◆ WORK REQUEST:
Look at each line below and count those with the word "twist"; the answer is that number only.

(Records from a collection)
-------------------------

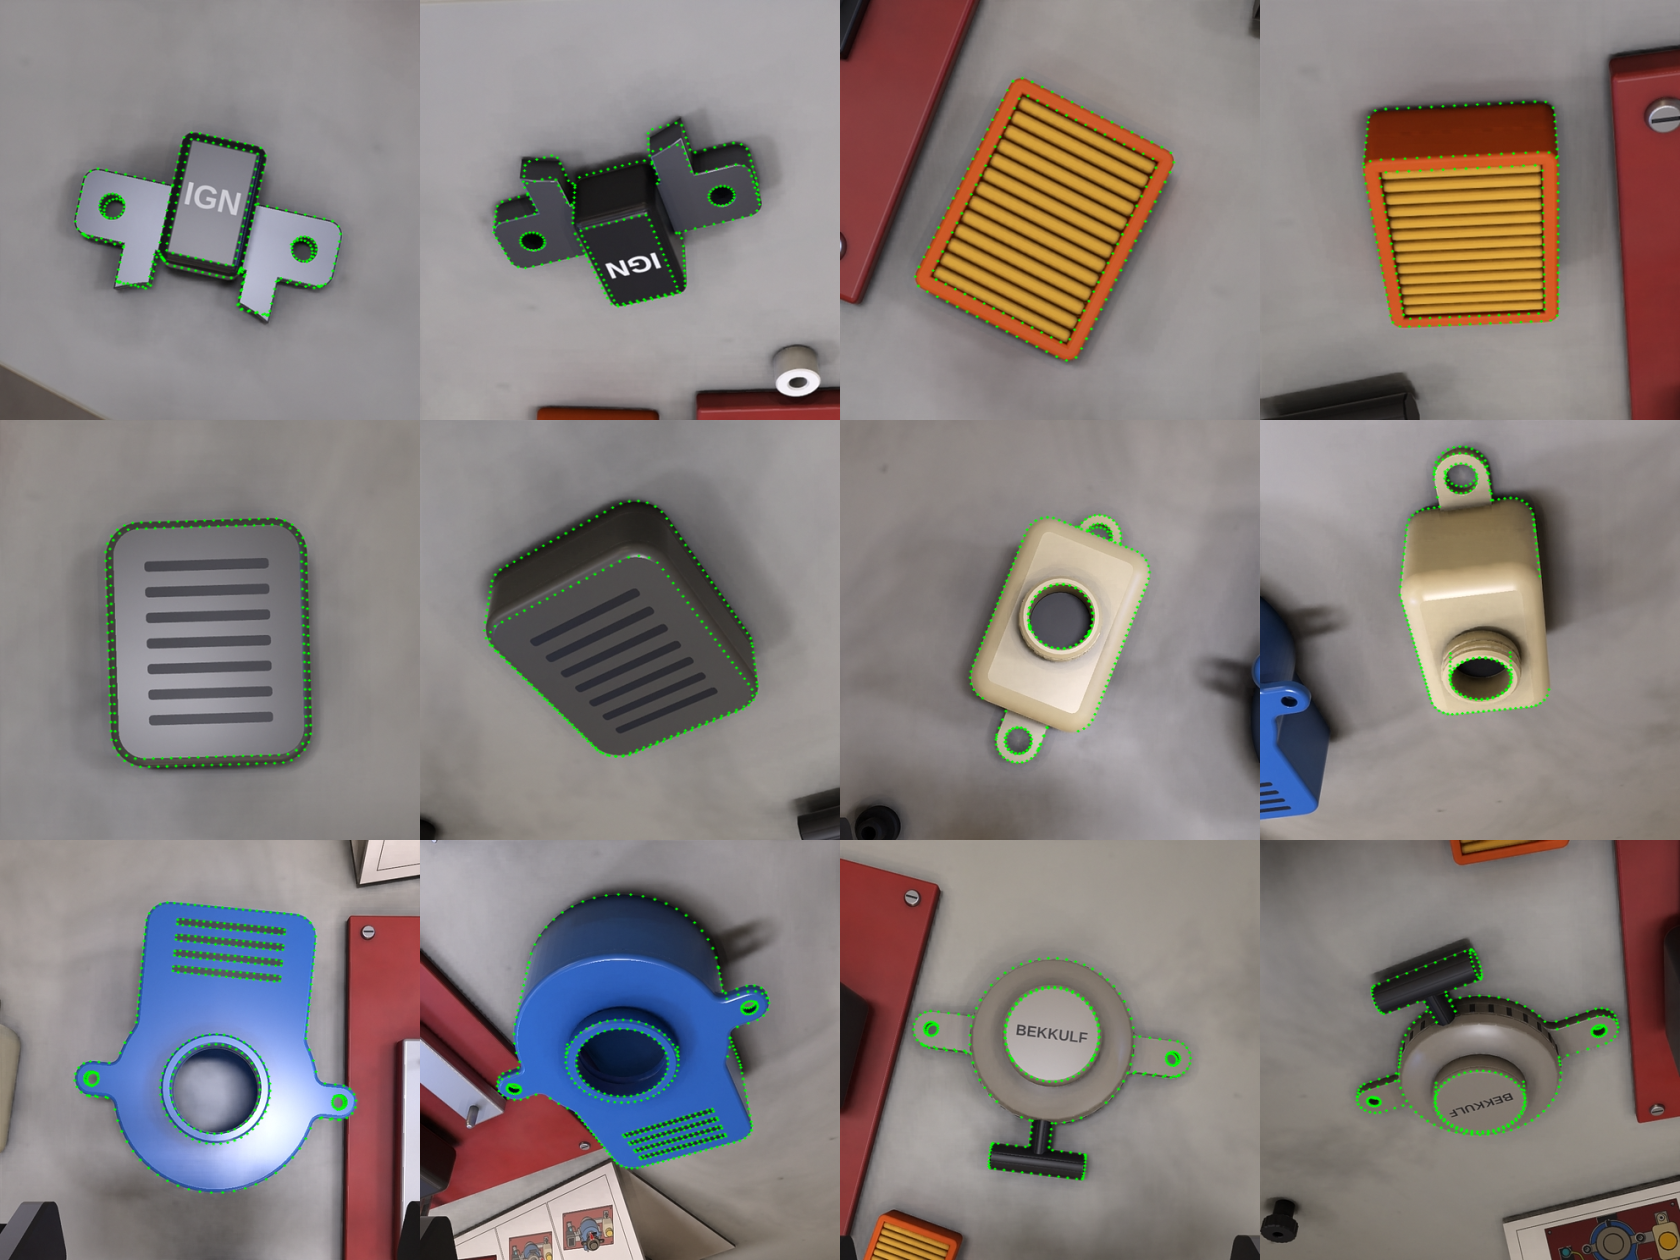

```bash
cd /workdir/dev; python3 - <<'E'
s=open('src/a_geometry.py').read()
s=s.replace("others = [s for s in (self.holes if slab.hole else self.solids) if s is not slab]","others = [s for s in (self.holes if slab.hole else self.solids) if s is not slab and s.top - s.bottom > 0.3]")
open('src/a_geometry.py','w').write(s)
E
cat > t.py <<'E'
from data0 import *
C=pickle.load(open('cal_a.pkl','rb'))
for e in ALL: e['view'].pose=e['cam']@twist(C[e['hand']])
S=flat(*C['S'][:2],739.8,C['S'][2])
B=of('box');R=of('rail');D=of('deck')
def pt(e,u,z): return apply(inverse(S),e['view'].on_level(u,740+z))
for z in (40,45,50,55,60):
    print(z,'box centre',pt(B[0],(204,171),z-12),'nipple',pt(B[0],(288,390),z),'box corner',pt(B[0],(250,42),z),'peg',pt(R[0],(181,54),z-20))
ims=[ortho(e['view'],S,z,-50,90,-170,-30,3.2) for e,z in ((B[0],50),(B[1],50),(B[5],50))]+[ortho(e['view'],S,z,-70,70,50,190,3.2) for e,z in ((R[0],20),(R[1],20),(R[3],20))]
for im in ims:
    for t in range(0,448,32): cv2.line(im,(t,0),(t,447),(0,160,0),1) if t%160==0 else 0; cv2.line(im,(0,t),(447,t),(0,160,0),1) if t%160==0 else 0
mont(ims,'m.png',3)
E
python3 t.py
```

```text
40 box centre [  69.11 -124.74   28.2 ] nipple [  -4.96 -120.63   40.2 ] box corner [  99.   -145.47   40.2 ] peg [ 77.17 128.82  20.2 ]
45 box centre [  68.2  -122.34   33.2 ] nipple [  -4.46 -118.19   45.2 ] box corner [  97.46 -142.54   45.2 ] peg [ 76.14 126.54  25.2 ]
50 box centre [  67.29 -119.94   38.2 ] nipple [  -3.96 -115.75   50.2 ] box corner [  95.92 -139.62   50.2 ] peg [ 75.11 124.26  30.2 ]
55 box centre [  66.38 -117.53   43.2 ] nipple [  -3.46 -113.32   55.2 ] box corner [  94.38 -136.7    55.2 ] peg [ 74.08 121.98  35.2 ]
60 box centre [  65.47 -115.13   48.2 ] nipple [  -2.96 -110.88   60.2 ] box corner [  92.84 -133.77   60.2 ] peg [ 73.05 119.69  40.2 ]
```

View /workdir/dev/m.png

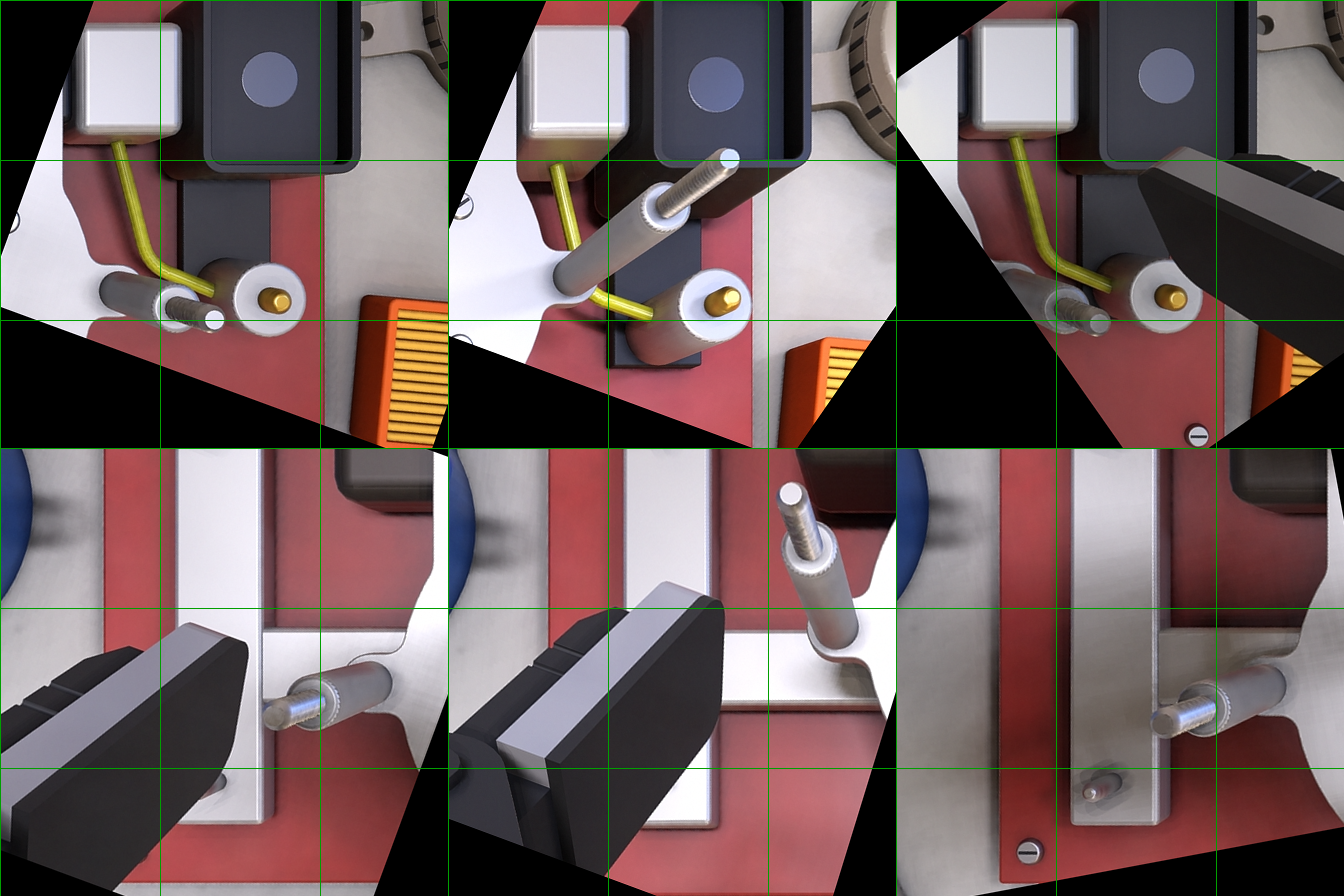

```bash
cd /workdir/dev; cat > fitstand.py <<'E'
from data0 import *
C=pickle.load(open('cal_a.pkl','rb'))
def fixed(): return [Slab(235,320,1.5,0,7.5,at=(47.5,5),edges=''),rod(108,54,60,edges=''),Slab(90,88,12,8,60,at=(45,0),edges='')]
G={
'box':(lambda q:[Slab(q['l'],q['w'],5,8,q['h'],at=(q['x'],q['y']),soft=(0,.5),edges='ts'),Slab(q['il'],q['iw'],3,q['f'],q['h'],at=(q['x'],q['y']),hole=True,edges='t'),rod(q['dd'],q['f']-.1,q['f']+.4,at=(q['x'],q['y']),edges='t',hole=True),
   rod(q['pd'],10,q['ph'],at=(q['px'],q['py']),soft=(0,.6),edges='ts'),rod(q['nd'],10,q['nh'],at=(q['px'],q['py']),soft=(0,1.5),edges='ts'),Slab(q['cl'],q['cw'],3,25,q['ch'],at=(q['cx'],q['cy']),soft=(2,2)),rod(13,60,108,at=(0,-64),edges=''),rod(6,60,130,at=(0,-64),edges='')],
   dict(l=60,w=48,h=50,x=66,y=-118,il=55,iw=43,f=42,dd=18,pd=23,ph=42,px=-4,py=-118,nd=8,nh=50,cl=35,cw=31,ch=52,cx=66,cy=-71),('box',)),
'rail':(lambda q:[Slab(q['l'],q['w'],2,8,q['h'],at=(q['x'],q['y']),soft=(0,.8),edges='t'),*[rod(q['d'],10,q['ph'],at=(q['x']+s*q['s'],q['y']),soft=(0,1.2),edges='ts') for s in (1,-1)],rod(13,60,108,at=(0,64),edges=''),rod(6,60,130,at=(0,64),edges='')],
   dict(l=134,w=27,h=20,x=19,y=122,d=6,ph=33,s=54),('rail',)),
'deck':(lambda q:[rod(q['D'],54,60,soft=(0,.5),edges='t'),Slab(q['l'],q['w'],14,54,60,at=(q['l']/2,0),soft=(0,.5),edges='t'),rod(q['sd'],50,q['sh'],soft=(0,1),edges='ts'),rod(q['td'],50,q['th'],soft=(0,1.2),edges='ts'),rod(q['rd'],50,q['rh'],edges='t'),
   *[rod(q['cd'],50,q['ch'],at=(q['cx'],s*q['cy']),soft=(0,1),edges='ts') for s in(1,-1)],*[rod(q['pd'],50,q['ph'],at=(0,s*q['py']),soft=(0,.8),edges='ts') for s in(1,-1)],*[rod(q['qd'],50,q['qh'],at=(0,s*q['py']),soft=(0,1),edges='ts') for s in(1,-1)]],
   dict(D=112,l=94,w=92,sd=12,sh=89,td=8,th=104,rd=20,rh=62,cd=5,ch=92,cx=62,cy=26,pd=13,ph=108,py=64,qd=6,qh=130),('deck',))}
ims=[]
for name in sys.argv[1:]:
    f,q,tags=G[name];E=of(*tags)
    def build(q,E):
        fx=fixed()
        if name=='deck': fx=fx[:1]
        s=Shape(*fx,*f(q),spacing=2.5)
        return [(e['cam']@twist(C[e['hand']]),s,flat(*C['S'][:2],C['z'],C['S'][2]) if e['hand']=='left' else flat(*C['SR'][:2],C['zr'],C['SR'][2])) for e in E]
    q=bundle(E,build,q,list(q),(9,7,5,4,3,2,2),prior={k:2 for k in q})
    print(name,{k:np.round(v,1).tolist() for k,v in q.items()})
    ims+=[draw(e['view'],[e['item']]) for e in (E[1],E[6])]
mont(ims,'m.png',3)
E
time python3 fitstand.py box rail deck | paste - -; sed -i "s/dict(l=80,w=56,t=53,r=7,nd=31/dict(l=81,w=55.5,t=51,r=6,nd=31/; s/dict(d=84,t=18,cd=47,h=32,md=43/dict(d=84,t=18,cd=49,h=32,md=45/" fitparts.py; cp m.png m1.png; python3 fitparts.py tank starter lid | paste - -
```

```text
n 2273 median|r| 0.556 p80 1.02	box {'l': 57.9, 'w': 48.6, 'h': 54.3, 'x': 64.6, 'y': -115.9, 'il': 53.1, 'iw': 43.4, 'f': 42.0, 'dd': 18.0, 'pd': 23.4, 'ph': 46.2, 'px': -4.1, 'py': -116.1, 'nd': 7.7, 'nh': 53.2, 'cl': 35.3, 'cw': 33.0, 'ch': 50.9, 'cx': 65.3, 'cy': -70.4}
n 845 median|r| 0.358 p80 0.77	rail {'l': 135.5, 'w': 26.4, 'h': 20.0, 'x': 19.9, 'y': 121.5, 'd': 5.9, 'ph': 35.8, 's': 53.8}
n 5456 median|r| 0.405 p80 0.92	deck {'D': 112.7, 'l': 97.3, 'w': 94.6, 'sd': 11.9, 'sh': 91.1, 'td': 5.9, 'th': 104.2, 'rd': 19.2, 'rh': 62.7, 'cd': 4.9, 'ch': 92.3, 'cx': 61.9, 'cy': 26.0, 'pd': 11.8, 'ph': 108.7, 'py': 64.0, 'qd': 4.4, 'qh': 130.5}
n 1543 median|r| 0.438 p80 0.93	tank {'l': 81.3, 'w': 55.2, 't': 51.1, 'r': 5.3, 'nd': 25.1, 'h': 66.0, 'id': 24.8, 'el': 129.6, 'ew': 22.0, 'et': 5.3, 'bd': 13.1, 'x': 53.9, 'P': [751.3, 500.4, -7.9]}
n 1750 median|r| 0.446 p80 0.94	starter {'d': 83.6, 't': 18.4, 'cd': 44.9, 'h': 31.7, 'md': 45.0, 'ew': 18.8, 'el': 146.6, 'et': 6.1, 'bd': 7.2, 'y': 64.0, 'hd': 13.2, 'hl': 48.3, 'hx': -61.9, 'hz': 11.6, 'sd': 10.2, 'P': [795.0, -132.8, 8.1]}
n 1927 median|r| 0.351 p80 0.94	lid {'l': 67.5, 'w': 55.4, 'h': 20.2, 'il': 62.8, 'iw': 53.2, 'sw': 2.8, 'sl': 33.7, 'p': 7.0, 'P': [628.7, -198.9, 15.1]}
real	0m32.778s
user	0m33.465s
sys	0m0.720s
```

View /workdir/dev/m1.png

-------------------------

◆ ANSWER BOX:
2